For the high end it’s more complicated:
Comp (not salaries) took a huge upward swing because of an influx of VC money as well as a bull market. People at FAANG type companies could leverage their unvested stock to get higher comp at new companies. Let me explain.
Bob joins Amazon in 2016. His initial comp was targeting 250k but by year 3 he was going to make 350k due to stock appreciation on his 4 year stock grant.
Bob has a smashing interview at Google and they know he won't take less than 350k. So they offer 370k PER YEAR (with an initial stock grant) even though Bob wasn't going to always make that much at Amazon.

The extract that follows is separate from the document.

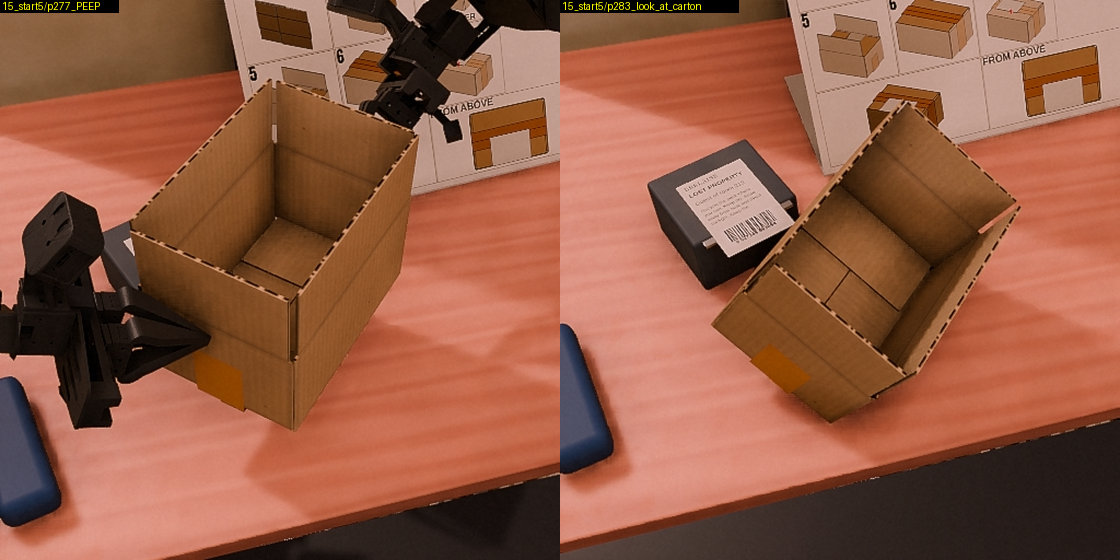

Bob works at Google for a bit, his stock goes up even MORE, bob is bored and interviews at Uber/Databricks/Snowflake who has billions in VC money and they offer him 450k (sure some is less liquid, but maybe he knows there's a secondary market).
Without a bull market and without the VC market, comp is going to be a LOT less for the top of band offers.
However, it's probably not going to be a lot lower than the bottom of band offers, because Jim who cracked google but didn't have a boatload of unvested stock and competing offers wasn't getting near as much as Bob anyway.
Finally, Software Engineer fuck ups are still very expensive for companies. So any profitable company that can afford it is going to to to pay close to top of market because paying 2x as much for an engineer who is even 20% better is WORTH IT for them.
For every Bob in your example, there hundred of thousands who work in a totally different level: for instance myself. For the rest of us, the market looks good, still improving (regardless of the layoffs) and salaries and perks are better than a decade ago.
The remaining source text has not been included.